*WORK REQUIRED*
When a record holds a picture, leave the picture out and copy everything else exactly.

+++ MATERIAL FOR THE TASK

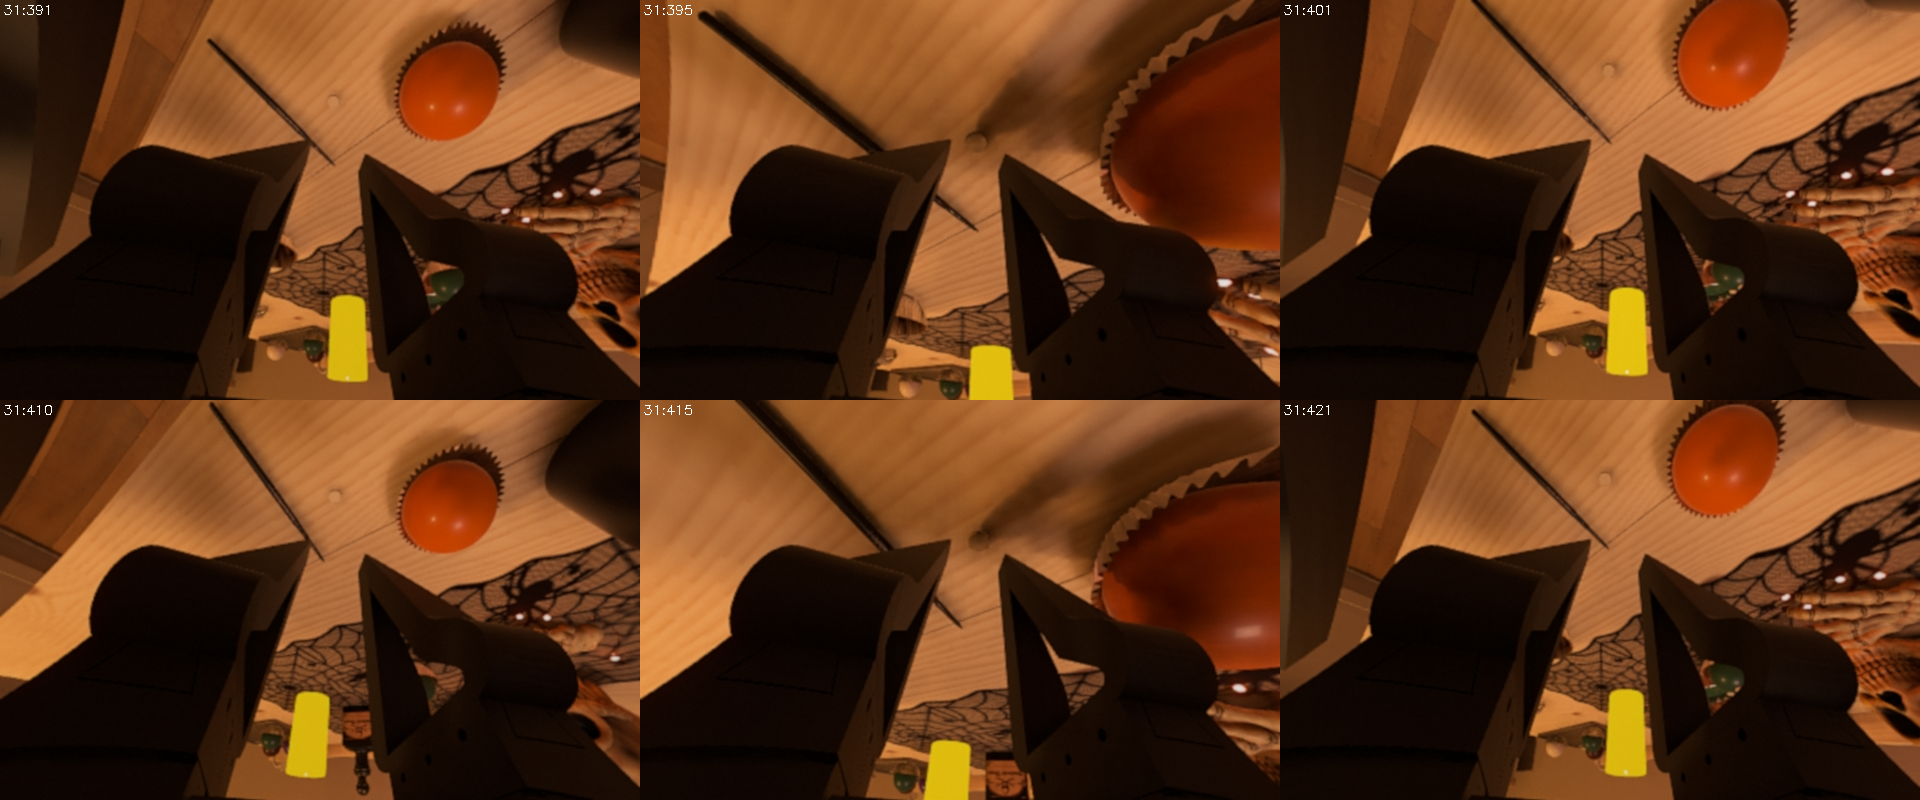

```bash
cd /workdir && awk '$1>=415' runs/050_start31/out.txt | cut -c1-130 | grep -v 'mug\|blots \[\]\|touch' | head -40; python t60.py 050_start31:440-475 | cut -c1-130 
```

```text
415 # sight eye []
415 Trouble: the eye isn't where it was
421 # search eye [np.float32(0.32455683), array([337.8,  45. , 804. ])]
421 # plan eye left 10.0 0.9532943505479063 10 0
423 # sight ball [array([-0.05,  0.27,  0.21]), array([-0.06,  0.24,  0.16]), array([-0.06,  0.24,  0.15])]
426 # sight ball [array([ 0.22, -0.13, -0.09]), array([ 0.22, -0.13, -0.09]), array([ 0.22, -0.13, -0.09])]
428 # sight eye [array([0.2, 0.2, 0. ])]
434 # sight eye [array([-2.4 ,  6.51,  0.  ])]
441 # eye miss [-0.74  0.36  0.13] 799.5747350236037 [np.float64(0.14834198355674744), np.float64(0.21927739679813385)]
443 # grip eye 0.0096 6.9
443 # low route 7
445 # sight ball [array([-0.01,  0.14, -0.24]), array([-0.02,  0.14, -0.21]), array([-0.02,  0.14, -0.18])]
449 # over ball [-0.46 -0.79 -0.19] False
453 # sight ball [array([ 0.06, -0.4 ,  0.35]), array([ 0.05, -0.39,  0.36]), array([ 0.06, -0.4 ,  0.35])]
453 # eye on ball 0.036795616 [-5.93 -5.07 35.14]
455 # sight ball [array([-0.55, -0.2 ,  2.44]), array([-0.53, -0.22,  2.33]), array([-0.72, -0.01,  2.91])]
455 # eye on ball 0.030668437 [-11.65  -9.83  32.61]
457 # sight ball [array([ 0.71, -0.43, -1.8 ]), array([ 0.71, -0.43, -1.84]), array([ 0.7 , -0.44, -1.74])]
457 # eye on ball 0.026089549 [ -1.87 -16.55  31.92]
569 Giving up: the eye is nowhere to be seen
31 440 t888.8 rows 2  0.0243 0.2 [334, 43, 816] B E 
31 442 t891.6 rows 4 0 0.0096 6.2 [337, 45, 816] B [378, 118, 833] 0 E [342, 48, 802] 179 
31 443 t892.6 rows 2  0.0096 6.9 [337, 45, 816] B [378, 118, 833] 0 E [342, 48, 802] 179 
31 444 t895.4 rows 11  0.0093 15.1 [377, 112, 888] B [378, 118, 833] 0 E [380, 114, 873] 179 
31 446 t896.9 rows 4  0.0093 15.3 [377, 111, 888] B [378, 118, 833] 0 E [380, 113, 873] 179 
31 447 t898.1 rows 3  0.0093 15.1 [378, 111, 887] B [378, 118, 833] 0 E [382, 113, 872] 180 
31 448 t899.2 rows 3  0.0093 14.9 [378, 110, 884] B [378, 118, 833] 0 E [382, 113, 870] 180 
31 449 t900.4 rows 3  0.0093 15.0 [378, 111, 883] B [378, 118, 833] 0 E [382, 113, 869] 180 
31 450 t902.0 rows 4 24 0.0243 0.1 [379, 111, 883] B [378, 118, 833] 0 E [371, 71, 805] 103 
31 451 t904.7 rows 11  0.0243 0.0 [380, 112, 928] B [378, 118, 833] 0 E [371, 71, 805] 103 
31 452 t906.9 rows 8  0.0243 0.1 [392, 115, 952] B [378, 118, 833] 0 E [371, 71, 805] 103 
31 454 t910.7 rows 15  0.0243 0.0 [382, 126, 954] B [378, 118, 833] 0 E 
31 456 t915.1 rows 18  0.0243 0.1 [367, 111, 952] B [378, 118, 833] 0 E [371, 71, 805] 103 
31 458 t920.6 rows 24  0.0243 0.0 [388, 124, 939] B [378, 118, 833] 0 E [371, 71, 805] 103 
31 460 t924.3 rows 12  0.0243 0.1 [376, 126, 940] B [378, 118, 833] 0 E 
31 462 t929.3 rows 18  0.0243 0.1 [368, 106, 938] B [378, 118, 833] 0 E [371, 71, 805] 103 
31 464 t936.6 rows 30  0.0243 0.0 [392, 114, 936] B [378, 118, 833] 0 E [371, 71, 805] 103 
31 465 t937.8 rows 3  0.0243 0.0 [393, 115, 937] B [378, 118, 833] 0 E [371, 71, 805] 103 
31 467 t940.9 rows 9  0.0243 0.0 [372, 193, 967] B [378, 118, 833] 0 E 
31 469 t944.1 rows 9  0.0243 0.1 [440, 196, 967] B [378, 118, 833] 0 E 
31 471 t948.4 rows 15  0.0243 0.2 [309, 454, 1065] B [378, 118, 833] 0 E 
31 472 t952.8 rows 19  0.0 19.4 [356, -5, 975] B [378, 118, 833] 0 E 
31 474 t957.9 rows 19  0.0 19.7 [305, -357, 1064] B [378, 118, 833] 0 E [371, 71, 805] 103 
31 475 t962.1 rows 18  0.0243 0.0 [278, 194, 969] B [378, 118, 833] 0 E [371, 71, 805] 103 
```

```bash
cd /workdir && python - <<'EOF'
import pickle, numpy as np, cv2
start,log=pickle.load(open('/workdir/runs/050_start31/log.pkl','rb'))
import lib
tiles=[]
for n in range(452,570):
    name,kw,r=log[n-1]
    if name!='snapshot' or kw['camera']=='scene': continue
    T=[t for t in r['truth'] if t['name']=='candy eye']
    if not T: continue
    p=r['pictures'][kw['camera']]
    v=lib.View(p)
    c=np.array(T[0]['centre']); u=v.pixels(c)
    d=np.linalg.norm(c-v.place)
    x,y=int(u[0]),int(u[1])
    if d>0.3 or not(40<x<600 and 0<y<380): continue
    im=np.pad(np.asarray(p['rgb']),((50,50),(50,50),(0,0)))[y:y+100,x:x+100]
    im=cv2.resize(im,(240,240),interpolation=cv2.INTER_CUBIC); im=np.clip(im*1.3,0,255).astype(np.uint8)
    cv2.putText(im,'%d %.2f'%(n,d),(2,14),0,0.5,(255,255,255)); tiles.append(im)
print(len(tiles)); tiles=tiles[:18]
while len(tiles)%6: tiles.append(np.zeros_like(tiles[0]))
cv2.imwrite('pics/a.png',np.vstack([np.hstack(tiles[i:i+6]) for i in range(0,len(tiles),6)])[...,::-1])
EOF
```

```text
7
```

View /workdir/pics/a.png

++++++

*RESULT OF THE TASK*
```bash
cd /workdir && awk '$1>=415' runs/050_start31/out.txt | cut -c1-130 | grep -v 'mug\|blots \[\]\|touch' | head -40; python t60.py 050_start31:440-475 | cut -c1-130 
```

```text
415 # sight eye []
415 Trouble: the eye isn't where it was
421 # search eye [np.float32(0.32455683), array([337.8,  45. , 804. ])]
421 # plan eye left 10.0 0.9532943505479063 10 0
423 # sight ball [array([-0.05,  0.27,  0.21]), array([-0.06,  0.24,  0.16]), array([-0.06,  0.24,  0.15])]
426 # sight ball [array([ 0.22, -0.13, -0.09]), array([ 0.22, -0.13, -0.09]), array([ 0.22, -0.13, -0.09])]
428 # sight eye [array([0.2, 0.2, 0. ])]
434 # sight eye [array([-2.4 ,  6.51,  0.  ])]
441 # eye miss [-0.74  0.36  0.13] 799.5747350236037 [np.float64(0.14834198355674744), np.float64(0.21927739679813385)]
443 # grip eye 0.0096 6.9
443 # low route 7
445 # sight ball [array([-0.01,  0.14, -0.24]), array([-0.02,  0.14, -0.21]), array([-0.02,  0.14, -0.18])]
449 # over ball [-0.46 -0.79 -0.19] False
453 # sight ball [array([ 0.06, -0.4 ,  0.35]), array([ 0.05, -0.39,  0.36]), array([ 0.06, -0.4 ,  0.35])]
453 # eye on ball 0.036795616 [-5.93 -5.07 35.14]
455 # sight ball [array([-0.55, -0.2 ,  2.44]), array([-0.53, -0.22,  2.33]), array([-0.72, -0.01,  2.91])]
455 # eye on ball 0.030668437 [-11.65  -9.83  32.61]
457 # sight ball [array([ 0.71, -0.43, -1.8 ]), array([ 0.71, -0.43, -1.84]), array([ 0.7 , -0.44, -1.74])]
457 # eye on ball 0.026089549 [ -1.87 -16.55  31.92]
569 Giving up: the eye is nowhere to be seen
31 440 t888.8 rows 2  0.0243 0.2 [334, 43, 816] B E 
31 442 t891.6 rows 4 0 0.0096 6.2 [337, 45, 816] B [378, 118, 833] 0 E [342, 48, 802] 179 
31 443 t892.6 rows 2  0.0096 6.9 [337, 45, 816] B [378, 118, 833] 0 E [342, 48, 802] 179 
31 444 t895.4 rows 11  0.0093 15.1 [377, 112, 888] B [378, 118, 833] 0 E [380, 114, 873] 179 
31 446 t896.9 rows 4  0.0093 15.3 [377, 111, 888] B [378, 118, 833] 0 E [380, 113, 873] 179 
31 447 t898.1 rows 3  0.0093 15.1 [378, 111, 887] B [378, 118, 833] 0 E [382, 113, 872] 180 
31 448 t899.2 rows 3  0.0093 14.9 [378, 110, 884] B [378, 118, 833] 0 E [382, 113, 870] 180 
31 449 t900.4 rows 3  0.0093 15.0 [378, 111, 883] B [378, 118, 833] 0 E [382, 113, 869] 180 
31 450 t902.0 rows 4 24 0.0243 0.1 [379, 111, 883] B [378, 118, 833] 0 E [371, 71, 805] 103 
31 451 t904.7 rows 11  0.0243 0.0 [380, 112, 928] B [378, 118, 833] 0 E [371, 71, 805] 103 
31 452 t906.9 rows 8  0.0243 0.1 [392, 115, 952] B [378, 118, 833] 0 E [371, 71, 805] 103 
31 454 t910.7 rows 15  0.0243 0.0 [382, 126, 954] B [378, 118, 833] 0 E 
31 456 t915.1 rows 18  0.0243 0.1 [367, 111, 952] B [378, 118, 833] 0 E [371, 71, 805] 103 
31 458 t920.6 rows 24  0.0243 0.0 [388, 124, 939] B [378, 118, 833] 0 E [371, 71, 805] 103 
31 460 t924.3 rows 12  0.0243 0.1 [376, 126, 940] B [378, 118, 833] 0 E 
31 462 t929.3 rows 18  0.0243 0.1 [368, 106, 938] B [378, 118, 833] 0 E [371, 71, 805] 103 
31 464 t936.6 rows 30  0.0243 0.0 [392, 114, 936] B [378, 118, 833] 0 E [371, 71, 805] 103 
31 465 t937.8 rows 3  0.0243 0.0 [393, 115, 937] B [378, 118, 833] 0 E [371, 71, 805] 103 
31 467 t940.9 rows 9  0.0243 0.0 [372, 193, 967] B [378, 118, 833] 0 E 
31 469 t944.1 rows 9  0.0243 0.1 [440, 196, 967] B [378, 118, 833] 0 E 
31 471 t948.4 rows 15  0.0243 0.2 [309, 454, 1065] B [378, 118, 833] 0 E 
31 472 t952.8 rows 19  0.0 19.4 [356, -5, 975] B [378, 118, 833] 0 E 
31 474 t957.9 rows 19  0.0 19.7 [305, -357, 1064] B [378, 118, 833] 0 E [371, 71, 805] 103 
31 475 t962.1 rows 18  0.0243 0.0 [278, 194, 969] B [378, 118, 833] 0 E [371, 71, 805] 103 
```

```bash
cd /workdir && python - <<'EOF'
import pickle, numpy as np, cv2
start,log=pickle.load(open('/workdir/runs/050_start31/log.pkl','rb'))
import lib
tiles=[]
for n in range(452,570):
    name,kw,r=log[n-1]
    if name!='snapshot' or kw['camera']=='scene': continue
    T=[t for t in r['truth'] if t['name']=='candy eye']
    if not T: continue
    p=r['pictures'][kw['camera']]
    v=lib.View(p)
    c=np.array(T[0]['centre']); u=v.pixels(c)
    d=np.linalg.norm(c-v.place)
    x,y=int(u[0]),int(u[1])
    if d>0.3 or not(40<x<600 and 0<y<380): continue
    im=np.pad(np.asarray(p['rgb']),((50,50),(50,50),(0,0)))[y:y+100,x:x+100]
    im=cv2.resize(im,(240,240),interpolation=cv2.INTER_CUBIC); im=np.clip(im*1.3,0,255).astype(np.uint8)
    cv2.putText(im,'%d %.2f'%(n,d),(2,14),0,0.5,(255,255,255)); tiles.append(im)
print(len(tiles)); tiles=tiles[:18]
while len(tiles)%6: tiles.append(np.zeros_like(tiles[0]))
cv2.imwrite('pics/a.png',np.vstack([np.hstack(tiles[i:i+6]) for i in range(0,len(tiles),6)])[...,::-1])
EOF
```

```text
7
```

View /workdir/pics/a.png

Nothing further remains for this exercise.